Angeklagte wollte nichts mehr sagen

„Ich wollte andere Mädchen treffen“, sagte die Angeklagte zunächst noch vor Gericht aus. Als sie ohne Reisepass und mit 171 Euro in Wien ankam, habe sie gleich wieder nach Hause fahren wollen. Sie wiederholte schwer nachvollziehbar, dass sie die Mädchen, die sie angeblich treffen wollte, aus Sozialen Netzwerken, nicht aber namentlich kenne. Danach wollte sie Fragen von Richter Andreas Hautz nicht mehr beantworten, darunter etwa Fragen zu ihrer Einstellung zum IS. Zum Prozess waren zahlreiche Medienvertreter aus Schweden und auch die Eltern der 17-Jährigen nach Wien gekommen.

Die Staatsanwaltschaft Wien warf dem Mädchen mit somalischen Wurzeln vor, es habe über die Balkan-Route nach Syrien gelangen wollen, um sich dort dem Islamischen Staat anzuschließen. Laut Staatsanwalt Florian Pöschl war die Schülerin von Linköping über Kopenhagen und Berlin bis nach Wien gelangt. Hier wollte sich die Schwedin mit drei Mädchen treffen, die wie sie somalische Wurzeln haben. Die vier wollten sich Wien ansehen, wie die Angeklagte angab - mehr dazu in 17-Jährige auf Weg nach Syrien festgenommen.

Belastende Chatprotokolle und Fotos

Den Eltern des Mädchens gelang es, die Vermisste mittels Handyortung in Wien zu finden, worauf sie sich an die österreichischen Behörden wandten. Sie äußerten die Befürchtung, dass ihre Tochter, die sich zuletzt radikalisiert habe, auf dem Weg nach Syrien sei oder einen Anschlag planen könnte. Die Wiener Polizei konnte das Mädchen schließlich auf dem Westbahnhof festnehmen.

TV-Hinweis

„Wien heute“, 18.2.2016

Bei der Untersuchung des Handys war laut Anklage Belastungsmaterial in Form von Chatprotokollen und abgespeichertem Propagandamaterial gefunden worden. Nachrichten wie „Aber wenn sie sich nicht bekehren lassen, darfst du sie töten“ wurden ebenso festgehalten wie Gutheißungen des Paris-Terrors.
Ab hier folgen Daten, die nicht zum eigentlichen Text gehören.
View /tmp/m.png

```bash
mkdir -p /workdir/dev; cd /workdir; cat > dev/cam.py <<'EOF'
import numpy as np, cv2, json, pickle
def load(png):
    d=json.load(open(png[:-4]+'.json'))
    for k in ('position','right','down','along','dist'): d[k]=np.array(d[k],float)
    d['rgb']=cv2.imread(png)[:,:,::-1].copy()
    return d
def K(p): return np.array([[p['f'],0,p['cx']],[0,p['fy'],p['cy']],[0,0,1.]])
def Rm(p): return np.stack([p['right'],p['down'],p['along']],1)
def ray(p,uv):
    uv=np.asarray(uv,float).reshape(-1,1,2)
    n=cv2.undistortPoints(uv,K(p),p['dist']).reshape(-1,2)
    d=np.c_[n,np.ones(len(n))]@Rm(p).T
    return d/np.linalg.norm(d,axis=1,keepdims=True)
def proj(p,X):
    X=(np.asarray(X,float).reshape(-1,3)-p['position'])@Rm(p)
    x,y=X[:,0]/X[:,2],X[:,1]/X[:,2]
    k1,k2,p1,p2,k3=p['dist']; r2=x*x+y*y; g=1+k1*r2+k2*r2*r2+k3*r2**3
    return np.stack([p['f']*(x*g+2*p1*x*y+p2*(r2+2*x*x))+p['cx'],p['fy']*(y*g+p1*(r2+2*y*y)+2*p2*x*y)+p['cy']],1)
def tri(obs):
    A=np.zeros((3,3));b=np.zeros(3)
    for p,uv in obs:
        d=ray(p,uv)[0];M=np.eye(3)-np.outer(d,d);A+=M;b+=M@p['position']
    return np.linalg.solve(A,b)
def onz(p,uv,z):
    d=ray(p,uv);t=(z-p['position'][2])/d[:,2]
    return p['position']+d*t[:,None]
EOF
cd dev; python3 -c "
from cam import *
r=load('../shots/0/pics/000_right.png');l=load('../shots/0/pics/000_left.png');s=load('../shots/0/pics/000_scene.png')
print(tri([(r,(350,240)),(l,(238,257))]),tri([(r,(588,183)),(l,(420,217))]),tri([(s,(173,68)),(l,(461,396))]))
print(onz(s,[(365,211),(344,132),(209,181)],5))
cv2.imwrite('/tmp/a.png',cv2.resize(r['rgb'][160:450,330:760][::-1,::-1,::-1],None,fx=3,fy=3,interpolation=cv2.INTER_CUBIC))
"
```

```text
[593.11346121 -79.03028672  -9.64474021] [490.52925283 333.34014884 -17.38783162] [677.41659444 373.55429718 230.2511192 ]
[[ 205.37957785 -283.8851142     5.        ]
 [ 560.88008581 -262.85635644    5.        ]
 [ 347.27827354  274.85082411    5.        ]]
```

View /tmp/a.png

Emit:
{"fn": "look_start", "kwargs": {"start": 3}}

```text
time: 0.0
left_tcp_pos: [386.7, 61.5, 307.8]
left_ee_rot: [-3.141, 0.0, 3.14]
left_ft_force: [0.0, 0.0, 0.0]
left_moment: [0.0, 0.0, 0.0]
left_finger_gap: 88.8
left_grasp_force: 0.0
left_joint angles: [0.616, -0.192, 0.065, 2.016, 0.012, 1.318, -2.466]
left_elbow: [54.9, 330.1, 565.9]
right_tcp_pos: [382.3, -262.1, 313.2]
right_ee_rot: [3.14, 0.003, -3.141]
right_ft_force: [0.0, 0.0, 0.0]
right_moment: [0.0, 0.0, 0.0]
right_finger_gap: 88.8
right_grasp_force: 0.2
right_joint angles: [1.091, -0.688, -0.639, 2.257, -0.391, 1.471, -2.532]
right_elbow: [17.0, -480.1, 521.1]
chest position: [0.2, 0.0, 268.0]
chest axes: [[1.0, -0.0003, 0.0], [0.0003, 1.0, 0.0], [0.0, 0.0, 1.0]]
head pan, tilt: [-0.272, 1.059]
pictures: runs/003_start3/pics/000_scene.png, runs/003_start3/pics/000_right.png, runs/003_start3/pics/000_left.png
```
Da soll die Angeklagte geschrieben haben: „(...) man zahlt Frankreich seine Aktionen in Syrien zurück“ oder „Wenn du für diesen großen Sieg ... keine Freunde empfinden kannst, bist du in deinem Herzen scheinheilig.“ Zudem wurden laut Anklagebehörde Fotos der IS auf dem Handy gefunden, „wovon einige Enthauptungen und andere Gräueltaten zeigen“.

Kein Bezug zu Österreich

Die schwedischen Behörden hatten nach der Festnahme des Mädchens kein Auslieferungsbegehren gestellt - mehr dazu in 17-Jährige Schwedin: Keine Auslieferung. Denn das, was die Wiener Justiz der Jugendlichen vorwirft, ist nach schwedischem Recht nicht strafbar. Infolgedessen wurde ein Inlandsverfahren eröffnet, und die 17-Jährige, die nicht den geringsten Bezug zu Österreich hat, angeklagt.